Since 1923 • For a greater Loyola

The Maroon

Since 1923 • For a greater Loyola

The Maroon

Since 1923 • For a greater Loyola

The Maroon

Ignatius Loyola’s life still relevant

The statue of Ignatius Loyola, founder of the Jesuit order, stands in front of the Danna center. The Ignatius Loyola course focuses upon his life and impact and is popular with students, maintaining a long waitlist.
WADNER PIERRE/THE MAROON
The statue of Ignatius Loyola, founder of the Jesuit order, stands in front of the Danna center. The Ignatius Loyola course focuses upon his life and impact and is popular with students, maintaining a long waitlist.

There is a course on campus that has had a waitlist of nearly three-dozen students, and those who have taken it say it is worth the wait.

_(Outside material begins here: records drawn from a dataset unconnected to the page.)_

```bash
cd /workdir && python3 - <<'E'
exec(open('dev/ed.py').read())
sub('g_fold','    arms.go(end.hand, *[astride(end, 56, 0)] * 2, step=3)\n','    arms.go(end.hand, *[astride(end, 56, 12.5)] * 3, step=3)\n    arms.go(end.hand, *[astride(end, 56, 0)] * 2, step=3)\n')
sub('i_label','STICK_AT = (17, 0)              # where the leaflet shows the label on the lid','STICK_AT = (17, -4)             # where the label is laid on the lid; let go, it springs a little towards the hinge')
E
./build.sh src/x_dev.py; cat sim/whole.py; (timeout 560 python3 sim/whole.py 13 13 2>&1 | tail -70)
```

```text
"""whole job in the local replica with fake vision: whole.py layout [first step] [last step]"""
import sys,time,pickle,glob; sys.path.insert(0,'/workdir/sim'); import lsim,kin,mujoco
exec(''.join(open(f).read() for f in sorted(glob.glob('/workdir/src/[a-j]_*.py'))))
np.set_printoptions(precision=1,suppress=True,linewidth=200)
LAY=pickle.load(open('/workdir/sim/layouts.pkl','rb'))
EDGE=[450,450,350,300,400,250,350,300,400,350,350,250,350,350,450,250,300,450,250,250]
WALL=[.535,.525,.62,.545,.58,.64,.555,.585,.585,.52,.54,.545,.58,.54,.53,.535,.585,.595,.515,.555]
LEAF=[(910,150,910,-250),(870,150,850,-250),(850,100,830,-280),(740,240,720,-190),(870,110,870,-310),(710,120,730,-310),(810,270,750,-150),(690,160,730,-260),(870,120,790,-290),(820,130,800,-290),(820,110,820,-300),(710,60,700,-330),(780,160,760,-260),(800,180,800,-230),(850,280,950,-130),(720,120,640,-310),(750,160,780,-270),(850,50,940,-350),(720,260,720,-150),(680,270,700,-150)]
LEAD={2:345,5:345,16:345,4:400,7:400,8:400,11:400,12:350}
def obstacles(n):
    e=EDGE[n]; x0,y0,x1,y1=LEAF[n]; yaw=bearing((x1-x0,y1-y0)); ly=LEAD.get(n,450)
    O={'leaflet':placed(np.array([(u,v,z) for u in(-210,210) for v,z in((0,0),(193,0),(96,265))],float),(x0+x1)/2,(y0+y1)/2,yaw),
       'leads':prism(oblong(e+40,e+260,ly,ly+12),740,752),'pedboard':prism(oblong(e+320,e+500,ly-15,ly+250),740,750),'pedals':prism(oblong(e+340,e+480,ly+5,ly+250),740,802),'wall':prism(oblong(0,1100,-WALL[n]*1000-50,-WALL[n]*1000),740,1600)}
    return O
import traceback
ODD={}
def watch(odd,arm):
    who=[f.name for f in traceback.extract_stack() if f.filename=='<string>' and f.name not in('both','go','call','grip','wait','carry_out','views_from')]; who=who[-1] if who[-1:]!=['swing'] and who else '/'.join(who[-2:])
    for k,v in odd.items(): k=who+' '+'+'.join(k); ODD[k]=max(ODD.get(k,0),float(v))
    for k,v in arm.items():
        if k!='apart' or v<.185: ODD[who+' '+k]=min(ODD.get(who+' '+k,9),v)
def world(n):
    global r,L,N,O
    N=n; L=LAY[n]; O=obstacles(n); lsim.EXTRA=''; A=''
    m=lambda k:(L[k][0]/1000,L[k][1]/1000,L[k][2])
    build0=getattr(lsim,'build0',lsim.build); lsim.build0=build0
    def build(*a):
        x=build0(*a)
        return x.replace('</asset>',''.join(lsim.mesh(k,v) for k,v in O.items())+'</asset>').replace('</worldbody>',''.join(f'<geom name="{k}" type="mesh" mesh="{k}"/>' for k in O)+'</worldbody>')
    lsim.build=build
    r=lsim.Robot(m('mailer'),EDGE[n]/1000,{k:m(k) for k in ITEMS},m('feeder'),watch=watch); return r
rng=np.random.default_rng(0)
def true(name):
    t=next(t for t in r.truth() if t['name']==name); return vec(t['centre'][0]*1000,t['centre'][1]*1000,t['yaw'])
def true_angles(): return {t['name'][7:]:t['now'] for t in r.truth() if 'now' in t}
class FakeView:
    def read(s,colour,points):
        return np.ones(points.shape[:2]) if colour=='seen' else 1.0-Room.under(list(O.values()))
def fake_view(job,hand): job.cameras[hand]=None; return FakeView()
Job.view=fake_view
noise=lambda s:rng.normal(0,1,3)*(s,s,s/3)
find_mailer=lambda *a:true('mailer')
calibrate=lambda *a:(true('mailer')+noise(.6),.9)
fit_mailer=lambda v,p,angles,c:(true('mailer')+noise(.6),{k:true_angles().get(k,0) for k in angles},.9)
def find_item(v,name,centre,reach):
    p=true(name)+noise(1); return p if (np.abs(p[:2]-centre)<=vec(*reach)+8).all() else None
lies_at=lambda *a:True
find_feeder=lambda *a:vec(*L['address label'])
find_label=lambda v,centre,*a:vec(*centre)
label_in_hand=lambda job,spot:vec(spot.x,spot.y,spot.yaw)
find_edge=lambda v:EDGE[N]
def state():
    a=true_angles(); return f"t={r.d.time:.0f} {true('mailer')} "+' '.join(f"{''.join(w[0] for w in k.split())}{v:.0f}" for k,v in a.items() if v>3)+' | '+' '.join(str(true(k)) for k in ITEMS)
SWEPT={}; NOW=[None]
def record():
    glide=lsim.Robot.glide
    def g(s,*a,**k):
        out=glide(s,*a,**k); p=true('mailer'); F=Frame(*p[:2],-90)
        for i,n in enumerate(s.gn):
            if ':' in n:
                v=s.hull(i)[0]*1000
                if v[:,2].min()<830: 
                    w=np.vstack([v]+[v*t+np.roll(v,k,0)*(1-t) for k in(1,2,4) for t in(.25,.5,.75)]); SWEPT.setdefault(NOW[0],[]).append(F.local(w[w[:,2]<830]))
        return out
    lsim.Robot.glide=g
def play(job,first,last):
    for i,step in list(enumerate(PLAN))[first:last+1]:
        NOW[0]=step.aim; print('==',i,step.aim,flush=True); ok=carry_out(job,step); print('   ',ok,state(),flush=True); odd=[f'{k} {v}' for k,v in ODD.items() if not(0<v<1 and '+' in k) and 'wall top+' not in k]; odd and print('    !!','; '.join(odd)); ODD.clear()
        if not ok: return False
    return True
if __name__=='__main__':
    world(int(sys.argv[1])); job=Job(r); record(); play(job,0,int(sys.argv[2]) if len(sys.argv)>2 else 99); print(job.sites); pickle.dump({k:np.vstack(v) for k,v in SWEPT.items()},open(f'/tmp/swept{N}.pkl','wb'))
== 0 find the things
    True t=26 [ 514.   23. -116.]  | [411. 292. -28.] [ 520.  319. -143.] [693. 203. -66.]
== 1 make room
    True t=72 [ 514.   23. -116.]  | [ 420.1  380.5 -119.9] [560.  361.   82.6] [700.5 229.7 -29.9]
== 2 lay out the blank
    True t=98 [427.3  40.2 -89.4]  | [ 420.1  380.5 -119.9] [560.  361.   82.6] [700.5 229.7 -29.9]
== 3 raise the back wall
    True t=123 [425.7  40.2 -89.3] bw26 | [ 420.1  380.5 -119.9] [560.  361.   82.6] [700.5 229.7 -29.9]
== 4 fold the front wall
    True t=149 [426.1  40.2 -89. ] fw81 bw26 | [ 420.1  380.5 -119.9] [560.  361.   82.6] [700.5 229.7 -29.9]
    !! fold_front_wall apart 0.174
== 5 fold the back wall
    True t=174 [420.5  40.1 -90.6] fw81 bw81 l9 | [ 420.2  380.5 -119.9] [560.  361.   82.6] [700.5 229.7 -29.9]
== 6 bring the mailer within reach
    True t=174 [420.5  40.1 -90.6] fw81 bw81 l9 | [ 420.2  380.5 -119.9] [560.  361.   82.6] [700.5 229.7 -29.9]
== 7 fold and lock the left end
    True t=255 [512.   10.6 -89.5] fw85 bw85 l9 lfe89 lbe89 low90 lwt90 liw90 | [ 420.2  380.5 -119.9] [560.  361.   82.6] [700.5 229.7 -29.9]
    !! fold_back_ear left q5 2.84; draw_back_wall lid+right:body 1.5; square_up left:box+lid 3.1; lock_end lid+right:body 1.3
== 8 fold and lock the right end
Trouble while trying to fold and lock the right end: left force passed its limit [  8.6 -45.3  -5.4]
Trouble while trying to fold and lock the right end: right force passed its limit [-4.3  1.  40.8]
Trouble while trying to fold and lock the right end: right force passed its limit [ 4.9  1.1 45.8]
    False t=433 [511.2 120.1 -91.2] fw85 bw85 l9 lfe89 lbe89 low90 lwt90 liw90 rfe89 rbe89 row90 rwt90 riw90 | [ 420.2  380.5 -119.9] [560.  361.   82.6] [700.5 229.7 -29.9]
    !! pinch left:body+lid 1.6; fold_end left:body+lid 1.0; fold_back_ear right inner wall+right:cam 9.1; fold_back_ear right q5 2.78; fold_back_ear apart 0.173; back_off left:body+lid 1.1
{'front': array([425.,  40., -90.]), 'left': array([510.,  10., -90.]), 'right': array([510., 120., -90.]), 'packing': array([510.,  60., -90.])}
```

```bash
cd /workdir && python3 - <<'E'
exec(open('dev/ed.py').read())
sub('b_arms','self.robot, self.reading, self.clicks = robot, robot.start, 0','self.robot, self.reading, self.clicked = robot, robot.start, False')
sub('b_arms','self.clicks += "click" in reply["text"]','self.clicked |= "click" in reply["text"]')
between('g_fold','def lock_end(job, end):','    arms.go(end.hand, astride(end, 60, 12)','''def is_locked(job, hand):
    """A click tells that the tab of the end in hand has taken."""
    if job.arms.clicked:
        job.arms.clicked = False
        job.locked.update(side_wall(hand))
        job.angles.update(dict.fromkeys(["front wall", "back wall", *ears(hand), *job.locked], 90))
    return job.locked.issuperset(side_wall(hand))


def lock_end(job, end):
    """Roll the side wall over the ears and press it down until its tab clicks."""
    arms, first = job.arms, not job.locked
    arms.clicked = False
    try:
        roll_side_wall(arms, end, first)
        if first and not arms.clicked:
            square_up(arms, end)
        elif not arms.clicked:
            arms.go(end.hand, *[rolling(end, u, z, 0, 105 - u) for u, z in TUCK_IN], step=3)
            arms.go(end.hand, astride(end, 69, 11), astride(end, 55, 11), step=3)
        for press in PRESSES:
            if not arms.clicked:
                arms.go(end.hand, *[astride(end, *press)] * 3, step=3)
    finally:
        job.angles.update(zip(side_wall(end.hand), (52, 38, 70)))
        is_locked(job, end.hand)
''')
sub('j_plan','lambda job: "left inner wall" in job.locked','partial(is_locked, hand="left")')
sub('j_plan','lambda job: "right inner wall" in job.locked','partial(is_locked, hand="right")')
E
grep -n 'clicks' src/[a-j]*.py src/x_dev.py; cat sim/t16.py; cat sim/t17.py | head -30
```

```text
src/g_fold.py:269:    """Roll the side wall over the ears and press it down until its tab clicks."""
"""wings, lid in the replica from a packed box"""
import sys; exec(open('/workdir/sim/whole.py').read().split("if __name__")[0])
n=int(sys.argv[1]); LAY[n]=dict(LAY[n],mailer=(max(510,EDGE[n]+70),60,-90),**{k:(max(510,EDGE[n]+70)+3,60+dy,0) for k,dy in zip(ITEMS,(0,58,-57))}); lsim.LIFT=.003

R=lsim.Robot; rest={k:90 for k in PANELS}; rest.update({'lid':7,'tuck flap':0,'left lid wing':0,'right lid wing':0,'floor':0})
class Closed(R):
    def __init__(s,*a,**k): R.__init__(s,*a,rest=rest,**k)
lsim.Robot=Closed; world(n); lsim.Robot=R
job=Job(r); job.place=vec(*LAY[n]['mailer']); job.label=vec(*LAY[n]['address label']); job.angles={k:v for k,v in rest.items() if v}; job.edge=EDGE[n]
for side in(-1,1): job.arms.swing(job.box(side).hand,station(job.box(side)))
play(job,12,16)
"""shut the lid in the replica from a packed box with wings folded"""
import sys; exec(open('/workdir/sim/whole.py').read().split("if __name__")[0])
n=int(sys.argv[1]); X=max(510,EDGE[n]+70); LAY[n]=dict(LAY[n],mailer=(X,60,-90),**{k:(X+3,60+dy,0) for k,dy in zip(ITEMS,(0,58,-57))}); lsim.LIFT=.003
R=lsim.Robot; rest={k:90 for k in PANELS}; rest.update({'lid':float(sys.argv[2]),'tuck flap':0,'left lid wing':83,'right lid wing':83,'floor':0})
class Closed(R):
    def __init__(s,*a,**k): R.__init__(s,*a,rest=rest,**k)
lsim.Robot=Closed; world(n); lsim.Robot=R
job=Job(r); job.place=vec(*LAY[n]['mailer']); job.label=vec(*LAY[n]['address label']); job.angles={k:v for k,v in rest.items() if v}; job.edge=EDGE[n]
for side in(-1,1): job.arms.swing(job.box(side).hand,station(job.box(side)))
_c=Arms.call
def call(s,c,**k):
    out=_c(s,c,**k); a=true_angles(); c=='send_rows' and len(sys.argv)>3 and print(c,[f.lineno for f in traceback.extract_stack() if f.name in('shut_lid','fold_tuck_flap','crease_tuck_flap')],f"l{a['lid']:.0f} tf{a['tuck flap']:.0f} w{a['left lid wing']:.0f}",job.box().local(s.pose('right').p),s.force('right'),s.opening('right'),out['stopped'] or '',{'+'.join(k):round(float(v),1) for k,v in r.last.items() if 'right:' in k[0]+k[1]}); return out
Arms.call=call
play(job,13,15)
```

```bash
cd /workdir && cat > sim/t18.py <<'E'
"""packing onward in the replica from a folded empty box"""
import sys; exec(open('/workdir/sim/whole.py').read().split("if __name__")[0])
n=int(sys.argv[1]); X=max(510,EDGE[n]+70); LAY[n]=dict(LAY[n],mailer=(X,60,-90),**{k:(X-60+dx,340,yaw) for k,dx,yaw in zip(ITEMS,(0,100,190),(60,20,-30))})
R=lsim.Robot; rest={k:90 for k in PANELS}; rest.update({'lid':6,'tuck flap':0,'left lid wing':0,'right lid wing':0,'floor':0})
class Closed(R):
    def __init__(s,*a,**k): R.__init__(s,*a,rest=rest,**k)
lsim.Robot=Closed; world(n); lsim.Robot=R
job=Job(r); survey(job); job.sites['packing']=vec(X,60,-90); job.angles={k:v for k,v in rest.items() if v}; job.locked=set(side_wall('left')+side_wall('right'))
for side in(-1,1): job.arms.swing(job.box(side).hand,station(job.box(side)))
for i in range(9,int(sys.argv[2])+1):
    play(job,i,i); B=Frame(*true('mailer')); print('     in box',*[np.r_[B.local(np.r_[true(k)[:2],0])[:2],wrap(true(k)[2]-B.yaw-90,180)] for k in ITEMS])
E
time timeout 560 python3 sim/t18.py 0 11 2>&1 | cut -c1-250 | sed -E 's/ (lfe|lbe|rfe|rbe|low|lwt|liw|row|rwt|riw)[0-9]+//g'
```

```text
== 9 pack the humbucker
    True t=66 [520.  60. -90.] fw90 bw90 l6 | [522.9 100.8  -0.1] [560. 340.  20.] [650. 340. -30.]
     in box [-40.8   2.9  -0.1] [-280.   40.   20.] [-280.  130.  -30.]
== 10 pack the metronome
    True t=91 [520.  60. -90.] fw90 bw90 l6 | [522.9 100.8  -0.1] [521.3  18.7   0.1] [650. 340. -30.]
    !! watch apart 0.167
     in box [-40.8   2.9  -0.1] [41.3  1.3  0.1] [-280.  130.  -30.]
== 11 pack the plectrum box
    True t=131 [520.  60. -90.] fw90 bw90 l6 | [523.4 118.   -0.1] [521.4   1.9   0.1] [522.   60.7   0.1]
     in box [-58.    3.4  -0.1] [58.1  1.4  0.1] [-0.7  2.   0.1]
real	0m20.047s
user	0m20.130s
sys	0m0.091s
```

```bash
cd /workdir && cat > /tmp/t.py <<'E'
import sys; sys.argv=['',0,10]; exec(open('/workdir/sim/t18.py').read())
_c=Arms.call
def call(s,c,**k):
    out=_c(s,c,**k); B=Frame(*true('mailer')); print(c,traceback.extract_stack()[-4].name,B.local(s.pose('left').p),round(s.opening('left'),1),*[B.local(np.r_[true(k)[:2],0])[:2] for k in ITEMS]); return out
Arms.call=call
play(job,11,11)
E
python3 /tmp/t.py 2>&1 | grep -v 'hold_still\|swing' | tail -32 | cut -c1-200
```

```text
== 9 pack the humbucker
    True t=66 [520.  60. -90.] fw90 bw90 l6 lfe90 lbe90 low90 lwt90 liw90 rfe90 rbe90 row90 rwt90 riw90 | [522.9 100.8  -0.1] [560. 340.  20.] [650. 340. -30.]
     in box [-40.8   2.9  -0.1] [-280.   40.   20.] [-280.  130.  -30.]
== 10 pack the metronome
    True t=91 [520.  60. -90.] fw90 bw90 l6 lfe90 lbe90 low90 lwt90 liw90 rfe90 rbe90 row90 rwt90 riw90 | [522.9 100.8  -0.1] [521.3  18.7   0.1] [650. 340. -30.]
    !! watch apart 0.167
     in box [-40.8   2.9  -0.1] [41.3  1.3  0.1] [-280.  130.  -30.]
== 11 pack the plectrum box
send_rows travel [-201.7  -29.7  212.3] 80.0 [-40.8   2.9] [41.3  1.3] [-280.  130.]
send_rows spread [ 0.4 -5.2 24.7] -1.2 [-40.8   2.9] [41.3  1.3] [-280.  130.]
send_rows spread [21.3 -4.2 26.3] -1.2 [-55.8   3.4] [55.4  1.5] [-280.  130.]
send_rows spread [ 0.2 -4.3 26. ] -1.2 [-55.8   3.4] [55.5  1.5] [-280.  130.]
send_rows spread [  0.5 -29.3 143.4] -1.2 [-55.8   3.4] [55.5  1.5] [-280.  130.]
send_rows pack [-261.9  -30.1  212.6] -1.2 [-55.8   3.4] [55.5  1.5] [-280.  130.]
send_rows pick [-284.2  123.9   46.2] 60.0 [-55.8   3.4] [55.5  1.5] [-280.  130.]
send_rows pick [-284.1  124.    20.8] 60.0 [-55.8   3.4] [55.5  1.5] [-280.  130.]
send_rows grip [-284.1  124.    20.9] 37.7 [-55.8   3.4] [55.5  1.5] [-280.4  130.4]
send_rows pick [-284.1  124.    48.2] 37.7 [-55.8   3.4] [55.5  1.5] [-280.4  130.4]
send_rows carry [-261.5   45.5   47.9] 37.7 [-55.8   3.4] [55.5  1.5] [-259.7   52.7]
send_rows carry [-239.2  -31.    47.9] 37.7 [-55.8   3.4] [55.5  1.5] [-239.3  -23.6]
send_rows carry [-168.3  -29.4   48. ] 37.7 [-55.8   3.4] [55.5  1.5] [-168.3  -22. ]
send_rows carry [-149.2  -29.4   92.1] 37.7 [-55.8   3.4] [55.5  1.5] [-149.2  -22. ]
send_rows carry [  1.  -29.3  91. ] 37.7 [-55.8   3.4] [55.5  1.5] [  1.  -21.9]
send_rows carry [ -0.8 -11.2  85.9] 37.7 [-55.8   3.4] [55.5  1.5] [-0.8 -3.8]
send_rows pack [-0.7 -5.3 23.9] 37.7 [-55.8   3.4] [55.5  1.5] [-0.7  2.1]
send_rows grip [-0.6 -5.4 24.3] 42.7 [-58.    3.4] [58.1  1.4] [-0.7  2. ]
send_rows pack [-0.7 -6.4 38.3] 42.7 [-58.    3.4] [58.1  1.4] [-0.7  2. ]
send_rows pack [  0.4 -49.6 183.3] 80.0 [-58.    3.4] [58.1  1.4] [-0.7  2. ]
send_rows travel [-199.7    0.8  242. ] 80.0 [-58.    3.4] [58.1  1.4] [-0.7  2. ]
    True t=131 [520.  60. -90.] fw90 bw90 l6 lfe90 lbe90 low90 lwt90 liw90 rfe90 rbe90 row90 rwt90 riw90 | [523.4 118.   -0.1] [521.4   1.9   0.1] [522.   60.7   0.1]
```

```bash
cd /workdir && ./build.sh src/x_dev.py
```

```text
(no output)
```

The course, titled Ignatius Loyola, provides students with insight into their Jesuit institution. It connects Ignatius’s life and method of discernment to the life of a college student, many of whom are on the cusp of major decisions.

For the past three years, the course has been full nearly every semester, according to the Office of Student Records. This fall, 35 students were on the waitlist for the course, on top of the 30 who were already registered, said the Rev. Ted Dziak, S.J., vice president of Mission and Ministry.

“It’s a class that students should be required to take,” said Jimmy Rose, business senior, who took the course with Dziak last year.

 The class fulfills an Advanced Common Curriculum requirement, but its relevance is what keeps students interested, according to Dziak.

“It gives them tools to figure out what’s important to them, to find answers to the questions of life,” Dziak said.

The Rev. Gerald Fagin, S.J., religion professor, began teaching the class in 1987, because he felt the need for a course on Ignatius Loyola at a Jesuit university.

“I was pleasantly surprised at the reaction,” Fagin said. “Students kept signing up.”

Dziak joined him in teaching the course five years ago. Now he and Fagin teach a total of three sections each year, or around 100 students. The course is open to students of all majors.

Fagin said he hopes that students leave his course understanding why a practical, well-rounded worldview is stressed at Loyola.

“You could be an atheist and do well in the course. It doesn’t demand belief, it demands understanding,” Fagin said.

Fagin and Dziak will both teach sections next semester.